Five-Year Extension Through 2017
- Refundable portion of child tax credit: The earned income formula for the determination of the refundable child credit applies to 15% of the taxpayer’s earned income in excess of $3,000. This allows more earned income to qualify in order to determine how much of the credit is refundable. Beginning in 2018, the amount will be considerably higher.
- Education credit: The American Opportunity Credit replaced the Hope Education Credit for 2009 through 2017 only.
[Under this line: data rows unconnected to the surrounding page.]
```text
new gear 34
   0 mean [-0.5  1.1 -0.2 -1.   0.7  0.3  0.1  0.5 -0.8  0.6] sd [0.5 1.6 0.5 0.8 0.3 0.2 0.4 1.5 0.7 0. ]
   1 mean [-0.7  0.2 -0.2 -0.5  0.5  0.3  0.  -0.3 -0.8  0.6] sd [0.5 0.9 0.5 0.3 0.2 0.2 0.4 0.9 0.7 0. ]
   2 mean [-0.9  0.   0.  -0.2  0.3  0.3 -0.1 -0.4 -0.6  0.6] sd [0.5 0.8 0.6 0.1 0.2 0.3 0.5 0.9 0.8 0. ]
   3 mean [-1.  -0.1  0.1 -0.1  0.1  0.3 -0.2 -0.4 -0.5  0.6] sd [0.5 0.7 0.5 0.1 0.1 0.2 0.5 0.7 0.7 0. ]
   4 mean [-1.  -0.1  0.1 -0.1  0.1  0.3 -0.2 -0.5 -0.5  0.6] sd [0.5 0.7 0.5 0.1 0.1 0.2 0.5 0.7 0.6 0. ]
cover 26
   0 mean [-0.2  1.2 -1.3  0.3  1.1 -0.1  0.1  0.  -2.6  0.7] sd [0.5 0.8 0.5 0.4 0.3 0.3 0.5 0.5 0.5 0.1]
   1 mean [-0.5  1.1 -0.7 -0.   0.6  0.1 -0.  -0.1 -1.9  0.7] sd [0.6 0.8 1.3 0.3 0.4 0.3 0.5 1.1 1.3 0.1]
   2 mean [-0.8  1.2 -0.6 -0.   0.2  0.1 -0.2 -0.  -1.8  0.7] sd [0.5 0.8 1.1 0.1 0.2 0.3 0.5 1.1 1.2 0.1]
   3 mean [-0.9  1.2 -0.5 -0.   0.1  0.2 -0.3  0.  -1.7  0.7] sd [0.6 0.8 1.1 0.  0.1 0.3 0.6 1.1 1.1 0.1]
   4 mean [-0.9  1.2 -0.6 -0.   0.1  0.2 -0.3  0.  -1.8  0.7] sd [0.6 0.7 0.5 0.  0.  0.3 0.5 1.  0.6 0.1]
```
The benefits of the credit are: (1) required course materials, such as books qualify; (2) the credit is increased to up to $2,500; (3) income level phasesouts are higher; (4) forty percent of the credit is refundable.
- Higher earned income tax credit: The temporary increase in the EITC percentage from 40% to 45% for families with three or more qualifying children ends in 2017. Additionally, the marriage penalty relief, through an increased threshold phaseout amount for married couples filing joint returns, also expires.
- Child tax credit dollar amount: The $1,000 per qualifying child credit amount.
- Permanent AMT relief: For 2012, the AMT exemption amounts were $78,750 for married filing jointly, $39,375 for married filing separately, and $50,600 for singles and heads of household. For 2013, the exemption amounts are adjusted for inflation: $80,800 for married filing jointly, $40,400 for married filing separately, and $51,900 for singles and heads of households.
- Nonrefundable personal credits offsetting AMT: Rule that nonrefundable personal credits offset a taxpayer’s alternative minimum tax.
- Lower income tax rates: The rates of 10%, 15%, 25%, 28%, 33%, and 35%. New 39.6% rate imposed, see above.
- Reduced long-term capital gains rates: The 15% capital gains rate (0% for taxpayers below the 15% tax bracket) applies for taxpayers below the top tax rate.
- Estate tax: Increase in estate and gift tax exemption to $5,000,000 (as indexed for inflation). For 2012, $5,120,000; for 2013, $5,250,000.
While there are other minor changes that have taken place from 2012 to 2013, the above list represents tax changes that most likely will impact your 2013 taxes.